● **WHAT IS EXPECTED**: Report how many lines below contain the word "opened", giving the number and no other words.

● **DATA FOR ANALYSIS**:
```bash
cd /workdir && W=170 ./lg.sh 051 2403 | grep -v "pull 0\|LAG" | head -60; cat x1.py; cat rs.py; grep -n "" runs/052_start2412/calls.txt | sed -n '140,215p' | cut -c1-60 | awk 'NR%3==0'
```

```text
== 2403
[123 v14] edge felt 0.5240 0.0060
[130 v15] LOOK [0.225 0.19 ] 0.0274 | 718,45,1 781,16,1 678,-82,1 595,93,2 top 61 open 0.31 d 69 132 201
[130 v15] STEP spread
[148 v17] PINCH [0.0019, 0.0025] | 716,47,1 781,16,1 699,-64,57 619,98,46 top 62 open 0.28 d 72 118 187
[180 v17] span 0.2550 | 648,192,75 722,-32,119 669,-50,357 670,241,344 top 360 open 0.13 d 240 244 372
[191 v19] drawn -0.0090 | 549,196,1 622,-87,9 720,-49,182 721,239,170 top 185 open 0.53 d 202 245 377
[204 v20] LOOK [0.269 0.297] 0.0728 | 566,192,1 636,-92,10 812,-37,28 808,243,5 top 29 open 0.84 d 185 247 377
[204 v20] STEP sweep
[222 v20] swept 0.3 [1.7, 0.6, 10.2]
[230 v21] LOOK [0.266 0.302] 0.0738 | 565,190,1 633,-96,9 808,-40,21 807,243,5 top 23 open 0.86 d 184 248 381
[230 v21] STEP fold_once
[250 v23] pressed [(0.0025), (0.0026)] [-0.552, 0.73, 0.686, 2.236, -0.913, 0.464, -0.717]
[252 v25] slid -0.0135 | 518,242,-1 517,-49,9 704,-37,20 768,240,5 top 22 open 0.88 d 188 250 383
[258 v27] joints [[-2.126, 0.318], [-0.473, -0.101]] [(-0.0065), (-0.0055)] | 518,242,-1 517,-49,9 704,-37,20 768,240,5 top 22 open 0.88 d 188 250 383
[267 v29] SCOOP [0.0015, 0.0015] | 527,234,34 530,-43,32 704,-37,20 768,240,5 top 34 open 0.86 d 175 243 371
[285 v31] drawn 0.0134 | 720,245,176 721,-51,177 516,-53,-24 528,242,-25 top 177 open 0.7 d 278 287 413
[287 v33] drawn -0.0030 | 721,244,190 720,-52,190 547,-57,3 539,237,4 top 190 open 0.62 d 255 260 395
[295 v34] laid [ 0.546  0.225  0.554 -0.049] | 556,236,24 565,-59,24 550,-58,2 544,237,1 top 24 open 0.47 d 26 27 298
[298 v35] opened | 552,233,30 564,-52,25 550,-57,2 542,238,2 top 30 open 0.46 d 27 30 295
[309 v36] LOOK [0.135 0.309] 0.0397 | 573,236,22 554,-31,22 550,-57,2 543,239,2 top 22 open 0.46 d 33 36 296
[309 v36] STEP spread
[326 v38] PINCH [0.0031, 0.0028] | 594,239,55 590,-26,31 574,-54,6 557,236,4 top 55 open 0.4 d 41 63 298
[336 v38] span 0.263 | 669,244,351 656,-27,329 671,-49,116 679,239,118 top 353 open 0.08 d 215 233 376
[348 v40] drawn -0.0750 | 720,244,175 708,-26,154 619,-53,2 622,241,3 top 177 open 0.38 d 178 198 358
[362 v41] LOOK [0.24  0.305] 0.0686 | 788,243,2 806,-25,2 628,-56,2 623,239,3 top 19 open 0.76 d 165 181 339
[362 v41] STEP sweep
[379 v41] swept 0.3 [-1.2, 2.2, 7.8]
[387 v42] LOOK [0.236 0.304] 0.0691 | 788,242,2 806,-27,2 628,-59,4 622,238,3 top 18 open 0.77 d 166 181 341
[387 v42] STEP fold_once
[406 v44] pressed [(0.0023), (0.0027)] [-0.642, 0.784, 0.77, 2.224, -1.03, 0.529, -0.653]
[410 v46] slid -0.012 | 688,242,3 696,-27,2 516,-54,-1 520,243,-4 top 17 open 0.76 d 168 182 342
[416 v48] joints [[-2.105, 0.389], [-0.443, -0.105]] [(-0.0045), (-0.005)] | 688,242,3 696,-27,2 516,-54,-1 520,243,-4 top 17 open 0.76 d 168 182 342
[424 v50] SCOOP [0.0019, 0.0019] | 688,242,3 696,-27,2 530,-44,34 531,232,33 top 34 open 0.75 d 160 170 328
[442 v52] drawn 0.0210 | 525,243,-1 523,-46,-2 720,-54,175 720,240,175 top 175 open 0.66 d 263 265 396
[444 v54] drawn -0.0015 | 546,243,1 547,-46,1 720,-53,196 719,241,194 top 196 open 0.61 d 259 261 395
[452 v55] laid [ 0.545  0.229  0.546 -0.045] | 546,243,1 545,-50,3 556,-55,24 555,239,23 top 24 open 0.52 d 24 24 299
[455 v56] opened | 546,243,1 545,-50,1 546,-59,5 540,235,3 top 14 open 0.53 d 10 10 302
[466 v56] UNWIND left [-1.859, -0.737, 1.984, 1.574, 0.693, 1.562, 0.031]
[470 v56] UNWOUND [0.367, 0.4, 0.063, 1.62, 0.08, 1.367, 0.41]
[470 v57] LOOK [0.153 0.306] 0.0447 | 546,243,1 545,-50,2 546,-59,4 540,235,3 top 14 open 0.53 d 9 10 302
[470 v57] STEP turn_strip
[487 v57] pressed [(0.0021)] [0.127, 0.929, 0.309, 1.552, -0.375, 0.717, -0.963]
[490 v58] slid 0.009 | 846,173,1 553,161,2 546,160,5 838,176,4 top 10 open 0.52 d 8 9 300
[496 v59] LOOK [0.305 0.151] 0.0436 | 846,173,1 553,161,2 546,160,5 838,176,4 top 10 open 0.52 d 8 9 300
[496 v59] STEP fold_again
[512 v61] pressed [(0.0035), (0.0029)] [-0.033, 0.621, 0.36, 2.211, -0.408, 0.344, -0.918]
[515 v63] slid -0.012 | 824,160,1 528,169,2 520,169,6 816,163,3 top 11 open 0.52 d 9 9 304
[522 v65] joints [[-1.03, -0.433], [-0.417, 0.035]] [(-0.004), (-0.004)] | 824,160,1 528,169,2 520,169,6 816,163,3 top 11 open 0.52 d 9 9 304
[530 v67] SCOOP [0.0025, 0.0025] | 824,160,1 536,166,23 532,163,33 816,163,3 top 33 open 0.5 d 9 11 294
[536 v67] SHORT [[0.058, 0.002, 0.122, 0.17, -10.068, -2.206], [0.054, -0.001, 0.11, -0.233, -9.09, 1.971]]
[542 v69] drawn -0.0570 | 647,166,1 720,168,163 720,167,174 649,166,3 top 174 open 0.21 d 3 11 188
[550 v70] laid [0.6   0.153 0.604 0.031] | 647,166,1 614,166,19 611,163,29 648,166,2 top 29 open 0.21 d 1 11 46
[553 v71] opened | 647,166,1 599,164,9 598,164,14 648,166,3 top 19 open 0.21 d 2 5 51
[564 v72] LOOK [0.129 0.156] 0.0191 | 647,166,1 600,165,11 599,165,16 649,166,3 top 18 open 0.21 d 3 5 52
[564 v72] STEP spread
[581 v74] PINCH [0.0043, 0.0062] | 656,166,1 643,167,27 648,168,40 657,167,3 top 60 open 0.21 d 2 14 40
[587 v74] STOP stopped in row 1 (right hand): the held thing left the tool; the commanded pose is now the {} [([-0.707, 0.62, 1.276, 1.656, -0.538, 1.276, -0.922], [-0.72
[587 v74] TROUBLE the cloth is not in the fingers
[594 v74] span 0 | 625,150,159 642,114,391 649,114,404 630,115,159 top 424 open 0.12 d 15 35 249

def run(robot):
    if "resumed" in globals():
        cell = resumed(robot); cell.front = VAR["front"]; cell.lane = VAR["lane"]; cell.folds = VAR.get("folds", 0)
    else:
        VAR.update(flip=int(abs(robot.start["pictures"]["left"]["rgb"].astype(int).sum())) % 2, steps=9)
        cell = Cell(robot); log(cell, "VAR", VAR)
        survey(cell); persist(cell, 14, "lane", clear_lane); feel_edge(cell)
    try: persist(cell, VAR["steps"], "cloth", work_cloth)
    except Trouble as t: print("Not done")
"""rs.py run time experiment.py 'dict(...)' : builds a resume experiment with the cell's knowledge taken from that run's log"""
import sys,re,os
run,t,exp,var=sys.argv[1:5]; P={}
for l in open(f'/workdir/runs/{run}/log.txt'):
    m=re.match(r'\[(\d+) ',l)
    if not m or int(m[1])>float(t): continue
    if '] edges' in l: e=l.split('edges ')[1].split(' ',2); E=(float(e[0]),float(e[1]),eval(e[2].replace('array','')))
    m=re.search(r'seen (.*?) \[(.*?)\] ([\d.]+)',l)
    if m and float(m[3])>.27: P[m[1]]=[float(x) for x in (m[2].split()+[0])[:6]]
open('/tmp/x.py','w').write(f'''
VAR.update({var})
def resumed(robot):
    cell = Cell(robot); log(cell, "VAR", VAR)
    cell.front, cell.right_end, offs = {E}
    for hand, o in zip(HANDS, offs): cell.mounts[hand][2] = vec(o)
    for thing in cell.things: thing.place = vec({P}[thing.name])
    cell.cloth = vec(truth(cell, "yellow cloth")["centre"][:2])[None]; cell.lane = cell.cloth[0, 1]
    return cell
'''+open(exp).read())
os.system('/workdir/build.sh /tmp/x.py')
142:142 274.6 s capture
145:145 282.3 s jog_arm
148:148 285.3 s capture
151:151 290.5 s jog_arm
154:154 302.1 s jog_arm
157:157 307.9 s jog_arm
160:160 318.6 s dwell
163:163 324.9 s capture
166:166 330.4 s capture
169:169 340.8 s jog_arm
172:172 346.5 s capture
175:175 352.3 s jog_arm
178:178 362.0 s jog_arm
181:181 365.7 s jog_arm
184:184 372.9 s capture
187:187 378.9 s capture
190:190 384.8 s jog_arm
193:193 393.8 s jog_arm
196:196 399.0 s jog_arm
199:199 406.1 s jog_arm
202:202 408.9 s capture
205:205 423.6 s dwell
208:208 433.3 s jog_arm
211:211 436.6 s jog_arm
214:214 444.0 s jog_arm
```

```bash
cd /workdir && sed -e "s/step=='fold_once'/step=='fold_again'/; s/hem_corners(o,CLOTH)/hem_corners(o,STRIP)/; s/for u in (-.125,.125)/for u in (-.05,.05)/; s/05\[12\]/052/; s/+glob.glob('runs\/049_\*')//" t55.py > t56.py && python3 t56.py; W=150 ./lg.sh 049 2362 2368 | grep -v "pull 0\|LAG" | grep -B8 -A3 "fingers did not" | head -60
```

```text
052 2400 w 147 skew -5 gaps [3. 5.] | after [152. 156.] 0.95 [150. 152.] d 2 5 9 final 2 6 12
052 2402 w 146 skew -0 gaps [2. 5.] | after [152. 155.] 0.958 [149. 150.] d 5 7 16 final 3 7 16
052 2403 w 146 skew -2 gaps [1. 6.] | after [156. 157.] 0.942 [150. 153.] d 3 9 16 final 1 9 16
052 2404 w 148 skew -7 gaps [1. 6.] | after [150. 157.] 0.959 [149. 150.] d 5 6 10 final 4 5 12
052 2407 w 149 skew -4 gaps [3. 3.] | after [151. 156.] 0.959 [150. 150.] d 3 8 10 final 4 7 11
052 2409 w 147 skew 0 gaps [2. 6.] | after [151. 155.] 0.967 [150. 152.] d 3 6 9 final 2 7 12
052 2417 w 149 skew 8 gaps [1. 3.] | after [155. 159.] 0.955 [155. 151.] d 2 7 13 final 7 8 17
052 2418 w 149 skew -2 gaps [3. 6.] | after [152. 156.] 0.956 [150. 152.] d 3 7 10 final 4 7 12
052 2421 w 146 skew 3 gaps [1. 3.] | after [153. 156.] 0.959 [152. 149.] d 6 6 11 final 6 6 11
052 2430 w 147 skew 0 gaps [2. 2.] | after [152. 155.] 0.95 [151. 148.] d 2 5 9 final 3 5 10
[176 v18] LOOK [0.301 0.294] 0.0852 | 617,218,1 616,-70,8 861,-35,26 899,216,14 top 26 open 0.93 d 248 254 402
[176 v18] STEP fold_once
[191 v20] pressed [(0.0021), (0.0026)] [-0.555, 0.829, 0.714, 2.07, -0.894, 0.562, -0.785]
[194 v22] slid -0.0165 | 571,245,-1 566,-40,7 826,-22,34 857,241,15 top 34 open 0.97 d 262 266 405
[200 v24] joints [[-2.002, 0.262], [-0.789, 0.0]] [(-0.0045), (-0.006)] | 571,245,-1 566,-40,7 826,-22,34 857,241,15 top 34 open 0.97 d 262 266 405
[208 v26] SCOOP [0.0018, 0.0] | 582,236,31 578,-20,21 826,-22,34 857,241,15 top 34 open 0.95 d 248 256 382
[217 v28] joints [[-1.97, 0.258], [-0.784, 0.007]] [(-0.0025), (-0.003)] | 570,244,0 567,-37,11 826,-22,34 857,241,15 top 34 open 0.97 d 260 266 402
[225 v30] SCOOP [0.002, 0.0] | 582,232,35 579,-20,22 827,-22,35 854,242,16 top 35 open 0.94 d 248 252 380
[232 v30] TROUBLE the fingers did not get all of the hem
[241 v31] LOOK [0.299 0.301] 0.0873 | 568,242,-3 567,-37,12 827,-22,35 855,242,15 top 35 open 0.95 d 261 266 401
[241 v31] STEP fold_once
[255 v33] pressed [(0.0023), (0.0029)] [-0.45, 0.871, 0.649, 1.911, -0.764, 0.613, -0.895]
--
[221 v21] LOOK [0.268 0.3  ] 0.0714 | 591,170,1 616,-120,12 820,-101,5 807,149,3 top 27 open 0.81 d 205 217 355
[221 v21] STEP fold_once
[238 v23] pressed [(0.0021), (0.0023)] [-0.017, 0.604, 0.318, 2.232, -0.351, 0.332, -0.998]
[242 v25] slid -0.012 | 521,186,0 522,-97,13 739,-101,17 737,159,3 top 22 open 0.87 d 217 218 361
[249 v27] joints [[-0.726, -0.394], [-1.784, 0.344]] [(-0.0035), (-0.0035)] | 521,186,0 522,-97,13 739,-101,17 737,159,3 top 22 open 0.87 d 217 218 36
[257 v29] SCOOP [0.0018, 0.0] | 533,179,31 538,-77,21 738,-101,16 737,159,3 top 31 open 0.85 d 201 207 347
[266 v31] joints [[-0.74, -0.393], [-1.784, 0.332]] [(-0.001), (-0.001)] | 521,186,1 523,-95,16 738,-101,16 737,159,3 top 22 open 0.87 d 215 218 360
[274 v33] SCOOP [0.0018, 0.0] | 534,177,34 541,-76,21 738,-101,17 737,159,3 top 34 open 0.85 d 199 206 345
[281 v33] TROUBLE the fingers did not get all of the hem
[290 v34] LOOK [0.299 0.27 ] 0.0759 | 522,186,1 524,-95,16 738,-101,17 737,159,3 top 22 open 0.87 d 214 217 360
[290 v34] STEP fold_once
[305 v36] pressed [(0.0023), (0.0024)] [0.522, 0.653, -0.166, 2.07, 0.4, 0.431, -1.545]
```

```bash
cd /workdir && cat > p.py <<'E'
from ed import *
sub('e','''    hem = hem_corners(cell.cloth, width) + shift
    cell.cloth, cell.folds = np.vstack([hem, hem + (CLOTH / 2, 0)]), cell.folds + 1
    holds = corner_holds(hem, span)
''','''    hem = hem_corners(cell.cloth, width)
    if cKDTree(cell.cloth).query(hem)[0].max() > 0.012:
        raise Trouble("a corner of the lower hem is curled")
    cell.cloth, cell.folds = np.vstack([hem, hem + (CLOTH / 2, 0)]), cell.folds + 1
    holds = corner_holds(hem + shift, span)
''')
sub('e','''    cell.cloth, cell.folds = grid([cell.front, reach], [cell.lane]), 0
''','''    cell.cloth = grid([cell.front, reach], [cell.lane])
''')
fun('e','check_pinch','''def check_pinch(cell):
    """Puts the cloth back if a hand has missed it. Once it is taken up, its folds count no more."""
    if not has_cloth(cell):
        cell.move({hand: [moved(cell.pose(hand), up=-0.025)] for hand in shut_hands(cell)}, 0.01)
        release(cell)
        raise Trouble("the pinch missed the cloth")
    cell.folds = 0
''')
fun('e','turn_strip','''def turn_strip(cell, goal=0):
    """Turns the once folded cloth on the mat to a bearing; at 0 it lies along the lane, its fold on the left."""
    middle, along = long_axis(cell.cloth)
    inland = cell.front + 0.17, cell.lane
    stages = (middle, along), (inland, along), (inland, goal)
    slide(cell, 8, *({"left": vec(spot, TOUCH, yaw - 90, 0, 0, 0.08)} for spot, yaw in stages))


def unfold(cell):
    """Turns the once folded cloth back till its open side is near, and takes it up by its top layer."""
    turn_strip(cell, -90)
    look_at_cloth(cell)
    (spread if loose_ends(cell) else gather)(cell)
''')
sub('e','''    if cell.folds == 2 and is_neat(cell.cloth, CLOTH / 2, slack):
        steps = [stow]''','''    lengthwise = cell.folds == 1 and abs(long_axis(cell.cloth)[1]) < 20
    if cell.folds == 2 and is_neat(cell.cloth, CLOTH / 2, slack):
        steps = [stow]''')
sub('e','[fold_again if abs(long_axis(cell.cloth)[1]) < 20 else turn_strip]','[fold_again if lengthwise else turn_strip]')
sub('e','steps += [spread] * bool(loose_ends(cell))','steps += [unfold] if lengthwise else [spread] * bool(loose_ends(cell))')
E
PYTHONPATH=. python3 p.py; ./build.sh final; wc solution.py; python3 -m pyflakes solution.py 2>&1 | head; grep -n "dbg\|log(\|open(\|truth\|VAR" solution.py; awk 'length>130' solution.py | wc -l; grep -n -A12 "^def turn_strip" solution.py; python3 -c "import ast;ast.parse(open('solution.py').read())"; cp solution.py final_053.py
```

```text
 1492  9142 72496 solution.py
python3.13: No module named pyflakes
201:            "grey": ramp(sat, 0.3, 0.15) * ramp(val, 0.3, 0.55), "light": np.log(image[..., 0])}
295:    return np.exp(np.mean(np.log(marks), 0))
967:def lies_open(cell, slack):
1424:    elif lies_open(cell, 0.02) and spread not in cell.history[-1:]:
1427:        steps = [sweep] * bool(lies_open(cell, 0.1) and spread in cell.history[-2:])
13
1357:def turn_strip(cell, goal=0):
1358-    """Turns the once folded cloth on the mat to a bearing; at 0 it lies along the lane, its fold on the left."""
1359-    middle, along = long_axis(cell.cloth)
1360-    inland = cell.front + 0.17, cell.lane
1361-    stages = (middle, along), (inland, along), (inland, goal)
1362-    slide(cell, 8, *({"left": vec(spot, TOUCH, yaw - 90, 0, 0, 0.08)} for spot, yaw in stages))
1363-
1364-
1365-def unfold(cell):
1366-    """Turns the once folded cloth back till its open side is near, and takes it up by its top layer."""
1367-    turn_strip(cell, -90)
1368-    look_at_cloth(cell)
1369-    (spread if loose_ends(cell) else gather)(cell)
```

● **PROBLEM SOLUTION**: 3